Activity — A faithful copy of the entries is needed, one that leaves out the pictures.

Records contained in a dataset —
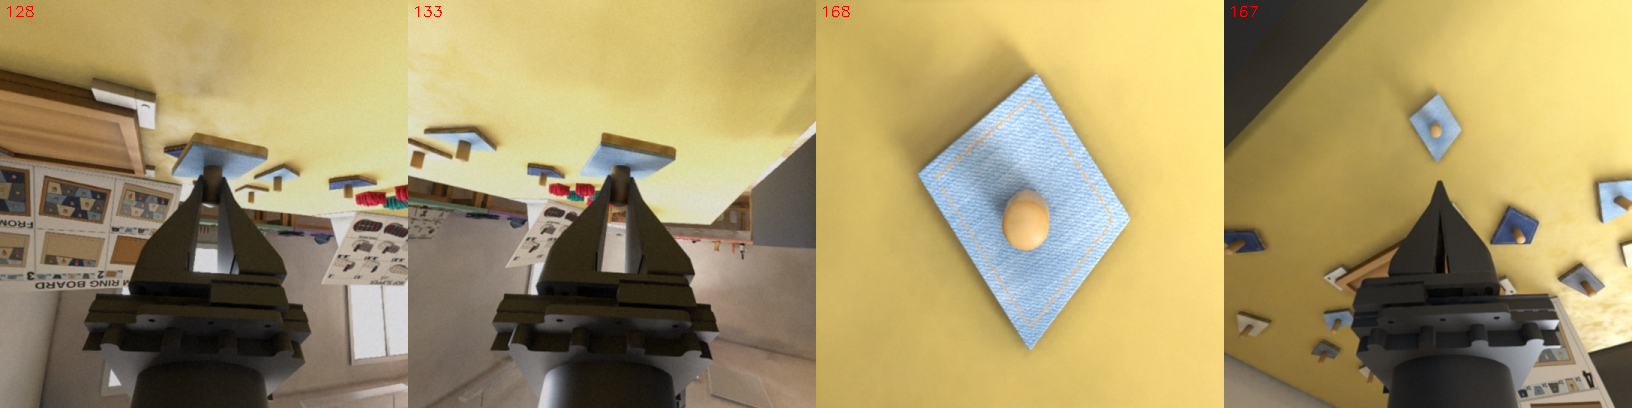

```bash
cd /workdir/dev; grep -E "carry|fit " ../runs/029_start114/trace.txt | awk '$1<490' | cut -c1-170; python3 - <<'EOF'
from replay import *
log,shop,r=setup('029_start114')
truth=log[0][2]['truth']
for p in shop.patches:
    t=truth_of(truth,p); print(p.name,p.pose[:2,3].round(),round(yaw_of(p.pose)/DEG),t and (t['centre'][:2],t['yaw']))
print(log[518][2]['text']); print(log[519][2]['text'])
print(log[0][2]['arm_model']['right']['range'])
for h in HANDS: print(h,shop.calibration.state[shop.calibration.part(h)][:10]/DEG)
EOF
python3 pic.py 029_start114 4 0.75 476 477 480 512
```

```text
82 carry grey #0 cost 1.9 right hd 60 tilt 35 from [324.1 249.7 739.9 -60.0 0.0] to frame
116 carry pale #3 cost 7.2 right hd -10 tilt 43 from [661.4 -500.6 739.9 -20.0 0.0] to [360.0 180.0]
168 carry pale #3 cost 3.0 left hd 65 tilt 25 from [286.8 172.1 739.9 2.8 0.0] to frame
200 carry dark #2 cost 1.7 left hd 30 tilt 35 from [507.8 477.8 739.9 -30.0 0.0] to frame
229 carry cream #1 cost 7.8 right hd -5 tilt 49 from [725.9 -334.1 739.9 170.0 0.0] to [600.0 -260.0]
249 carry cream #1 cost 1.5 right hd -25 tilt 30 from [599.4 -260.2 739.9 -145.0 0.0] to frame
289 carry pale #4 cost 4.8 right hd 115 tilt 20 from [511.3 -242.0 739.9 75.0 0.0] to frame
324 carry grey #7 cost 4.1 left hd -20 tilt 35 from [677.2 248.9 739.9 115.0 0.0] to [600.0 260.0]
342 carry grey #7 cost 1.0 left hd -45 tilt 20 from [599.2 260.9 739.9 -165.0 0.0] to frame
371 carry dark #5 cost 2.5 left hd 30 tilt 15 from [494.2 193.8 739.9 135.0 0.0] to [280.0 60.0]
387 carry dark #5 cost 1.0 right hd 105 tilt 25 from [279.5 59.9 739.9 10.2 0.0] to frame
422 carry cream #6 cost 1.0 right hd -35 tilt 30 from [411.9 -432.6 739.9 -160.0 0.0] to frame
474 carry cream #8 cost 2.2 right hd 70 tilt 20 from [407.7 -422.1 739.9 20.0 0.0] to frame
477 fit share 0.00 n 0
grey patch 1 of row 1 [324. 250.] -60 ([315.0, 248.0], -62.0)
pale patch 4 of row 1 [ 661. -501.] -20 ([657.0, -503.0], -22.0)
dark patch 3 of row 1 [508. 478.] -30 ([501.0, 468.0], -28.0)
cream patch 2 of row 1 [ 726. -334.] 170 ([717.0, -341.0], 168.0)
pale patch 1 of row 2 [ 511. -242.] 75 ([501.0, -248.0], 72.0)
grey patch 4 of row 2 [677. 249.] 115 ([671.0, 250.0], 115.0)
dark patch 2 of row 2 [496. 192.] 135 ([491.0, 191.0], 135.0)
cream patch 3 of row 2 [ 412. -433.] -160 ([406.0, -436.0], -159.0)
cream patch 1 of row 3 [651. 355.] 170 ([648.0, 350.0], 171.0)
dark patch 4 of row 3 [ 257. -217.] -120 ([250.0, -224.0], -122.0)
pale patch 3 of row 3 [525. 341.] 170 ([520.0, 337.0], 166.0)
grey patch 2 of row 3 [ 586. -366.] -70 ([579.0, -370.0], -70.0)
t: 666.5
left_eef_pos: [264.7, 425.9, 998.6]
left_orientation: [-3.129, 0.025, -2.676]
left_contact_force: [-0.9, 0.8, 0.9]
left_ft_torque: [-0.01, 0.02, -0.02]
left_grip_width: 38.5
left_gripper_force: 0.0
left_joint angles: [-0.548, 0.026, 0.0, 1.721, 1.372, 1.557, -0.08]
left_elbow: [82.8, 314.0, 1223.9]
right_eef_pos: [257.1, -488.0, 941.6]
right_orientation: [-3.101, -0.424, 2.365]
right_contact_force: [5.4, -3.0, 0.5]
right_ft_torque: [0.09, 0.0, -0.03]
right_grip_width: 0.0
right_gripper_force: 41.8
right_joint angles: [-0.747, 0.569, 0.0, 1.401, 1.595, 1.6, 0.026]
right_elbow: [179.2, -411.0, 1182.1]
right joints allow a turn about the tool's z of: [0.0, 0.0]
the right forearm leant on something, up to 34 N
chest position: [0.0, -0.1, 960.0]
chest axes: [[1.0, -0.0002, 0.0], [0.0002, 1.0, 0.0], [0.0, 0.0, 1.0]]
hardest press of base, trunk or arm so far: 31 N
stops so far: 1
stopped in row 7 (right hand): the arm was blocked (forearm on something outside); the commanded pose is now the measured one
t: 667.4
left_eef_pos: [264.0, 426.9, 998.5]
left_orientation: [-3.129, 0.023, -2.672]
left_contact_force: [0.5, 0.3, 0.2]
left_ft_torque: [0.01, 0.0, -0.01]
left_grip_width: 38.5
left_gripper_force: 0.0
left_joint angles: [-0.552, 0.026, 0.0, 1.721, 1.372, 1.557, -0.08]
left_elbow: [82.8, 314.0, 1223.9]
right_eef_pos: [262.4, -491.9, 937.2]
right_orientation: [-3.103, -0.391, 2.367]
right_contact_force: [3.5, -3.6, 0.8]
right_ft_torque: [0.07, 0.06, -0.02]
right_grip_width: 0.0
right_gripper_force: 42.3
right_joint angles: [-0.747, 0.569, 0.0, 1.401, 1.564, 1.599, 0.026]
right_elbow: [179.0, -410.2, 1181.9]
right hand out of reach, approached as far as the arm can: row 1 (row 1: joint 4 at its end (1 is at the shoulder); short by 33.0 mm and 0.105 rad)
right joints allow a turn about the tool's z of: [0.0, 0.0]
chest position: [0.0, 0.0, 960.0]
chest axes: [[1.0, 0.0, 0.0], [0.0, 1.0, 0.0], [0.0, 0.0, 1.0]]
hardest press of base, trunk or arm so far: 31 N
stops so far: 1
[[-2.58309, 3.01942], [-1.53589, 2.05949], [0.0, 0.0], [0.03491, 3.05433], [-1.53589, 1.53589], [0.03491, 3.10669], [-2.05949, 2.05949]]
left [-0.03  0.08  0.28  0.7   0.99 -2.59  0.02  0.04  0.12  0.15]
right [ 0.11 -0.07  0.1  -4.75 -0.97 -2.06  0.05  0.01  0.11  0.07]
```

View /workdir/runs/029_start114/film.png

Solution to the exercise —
```bash
cd /workdir/dev; grep -E "carry|fit " ../runs/029_start114/trace.txt | awk '$1<490' | cut -c1-170; python3 - <<'EOF'
from replay import *
log,shop,r=setup('029_start114')
truth=log[0][2]['truth']
for p in shop.patches:
    t=truth_of(truth,p); print(p.name,p.pose[:2,3].round(),round(yaw_of(p.pose)/DEG),t and (t['centre'][:2],t['yaw']))
print(log[518][2]['text']); print(log[519][2]['text'])
print(log[0][2]['arm_model']['right']['range'])
for h in HANDS: print(h,shop.calibration.state[shop.calibration.part(h)][:10]/DEG)
EOF
python3 pic.py 029_start114 4 0.75 476 477 480 512
```

```text
82 carry grey #0 cost 1.9 right hd 60 tilt 35 from [324.1 249.7 739.9 -60.0 0.0] to frame
116 carry pale #3 cost 7.2 right hd -10 tilt 43 from [661.4 -500.6 739.9 -20.0 0.0] to [360.0 180.0]
168 carry pale #3 cost 3.0 left hd 65 tilt 25 from [286.8 172.1 739.9 2.8 0.0] to frame
200 carry dark #2 cost 1.7 left hd 30 tilt 35 from [507.8 477.8 739.9 -30.0 0.0] to frame
229 carry cream #1 cost 7.8 right hd -5 tilt 49 from [725.9 -334.1 739.9 170.0 0.0] to [600.0 -260.0]
249 carry cream #1 cost 1.5 right hd -25 tilt 30 from [599.4 -260.2 739.9 -145.0 0.0] to frame
289 carry pale #4 cost 4.8 right hd 115 tilt 20 from [511.3 -242.0 739.9 75.0 0.0] to frame
324 carry grey #7 cost 4.1 left hd -20 tilt 35 from [677.2 248.9 739.9 115.0 0.0] to [600.0 260.0]
342 carry grey #7 cost 1.0 left hd -45 tilt 20 from [599.2 260.9 739.9 -165.0 0.0] to frame
371 carry dark #5 cost 2.5 left hd 30 tilt 15 from [494.2 193.8 739.9 135.0 0.0] to [280.0 60.0]
387 carry dark #5 cost 1.0 right hd 105 tilt 25 from [279.5 59.9 739.9 10.2 0.0] to frame
422 carry cream #6 cost 1.0 right hd -35 tilt 30 from [411.9 -432.6 739.9 -160.0 0.0] to frame
474 carry cream #8 cost 2.2 right hd 70 tilt 20 from [407.7 -422.1 739.9 20.0 0.0] to frame
477 fit share 0.00 n 0
grey patch 1 of row 1 [324. 250.] -60 ([315.0, 248.0], -62.0)
pale patch 4 of row 1 [ 661. -501.] -20 ([657.0, -503.0], -22.0)
dark patch 3 of row 1 [508. 478.] -30 ([501.0, 468.0], -28.0)
cream patch 2 of row 1 [ 726. -334.] 170 ([717.0, -341.0], 168.0)
pale patch 1 of row 2 [ 511. -242.] 75 ([501.0, -248.0], 72.0)
grey patch 4 of row 2 [677. 249.] 115 ([671.0, 250.0], 115.0)
dark patch 2 of row 2 [496. 192.] 135 ([491.0, 191.0], 135.0)
cream patch 3 of row 2 [ 412. -433.] -160 ([406.0, -436.0], -159.0)
cream patch 1 of row 3 [651. 355.] 170 ([648.0, 350.0], 171.0)
dark patch 4 of row 3 [ 257. -217.] -120 ([250.0, -224.0], -122.0)
pale patch 3 of row 3 [525. 341.] 170 ([520.0, 337.0], 166.0)
grey patch 2 of row 3 [ 586. -366.] -70 ([579.0, -370.0], -70.0)
t: 666.5
left_eef_pos: [264.7, 425.9, 998.6]
left_orientation: [-3.129, 0.025, -2.676]
left_contact_force: [-0.9, 0.8, 0.9]
left_ft_torque: [-0.01, 0.02, -0.02]
left_grip_width: 38.5
left_gripper_force: 0.0
left_joint angles: [-0.548, 0.026, 0.0, 1.721, 1.372, 1.557, -0.08]
left_elbow: [82.8, 314.0, 1223.9]
right_eef_pos: [257.1, -488.0, 941.6]
right_orientation: [-3.101, -0.424, 2.365]
right_contact_force: [5.4, -3.0, 0.5]
right_ft_torque: [0.09, 0.0, -0.03]
right_grip_width: 0.0
right_gripper_force: 41.8
right_joint angles: [-0.747, 0.569, 0.0, 1.401, 1.595, 1.6, 0.026]
right_elbow: [179.2, -411.0, 1182.1]
right joints allow a turn about the tool's z of: [0.0, 0.0]
the right forearm leant on something, up to 34 N
chest position: [0.0, -0.1, 960.0]
chest axes: [[1.0, -0.0002, 0.0], [0.0002, 1.0, 0.0], [0.0, 0.0, 1.0]]
hardest press of base, trunk or arm so far: 31 N
stops so far: 1
stopped in row 7 (right hand): the arm was blocked (forearm on something outside); the commanded pose is now the measured one
t: 667.4
left_eef_pos: [264.0, 426.9, 998.5]
left_orientation: [-3.129, 0.023, -2.672]
left_contact_force: [0.5, 0.3, 0.2]
left_ft_torque: [0.01, 0.0, -0.01]
left_grip_width: 38.5
left_gripper_force: 0.0
left_joint angles: [-0.552, 0.026, 0.0, 1.721, 1.372, 1.557, -0.08]
left_elbow: [82.8, 314.0, 1223.9]
right_eef_pos: [262.4, -491.9, 937.2]
right_orientation: [-3.103, -0.391, 2.367]
right_contact_force: [3.5, -3.6, 0.8]
right_ft_torque: [0.07, 0.06, -0.02]
right_grip_width: 0.0
right_gripper_force: 42.3
right_joint angles: [-0.747, 0.569, 0.0, 1.401, 1.564, 1.599, 0.026]
right_elbow: [179.0, -410.2, 1181.9]
right hand out of reach, approached as far as the arm can: row 1 (row 1: joint 4 at its end (1 is at the shoulder); short by 33.0 mm and 0.105 rad)
right joints allow a turn about the tool's z of: [0.0, 0.0]
chest position: [0.0, 0.0, 960.0]
chest axes: [[1.0, 0.0, 0.0], [0.0, 1.0, 0.0], [0.0, 0.0, 1.0]]
hardest press of base, trunk or arm so far: 31 N
stops so far: 1
[[-2.58309, 3.01942], [-1.53589, 2.05949], [0.0, 0.0], [0.03491, 3.05433], [-1.53589, 1.53589], [0.03491, 3.10669], [-2.05949, 2.05949]]
left [-0.03  0.08  0.28  0.7   0.99 -2.59  0.02  0.04  0.12  0.15]
right [ 0.11 -0.07  0.1  -4.75 -0.97 -2.06  0.05  0.01  0.11  0.07]
```

View /workdir/runs/029_start114/film.png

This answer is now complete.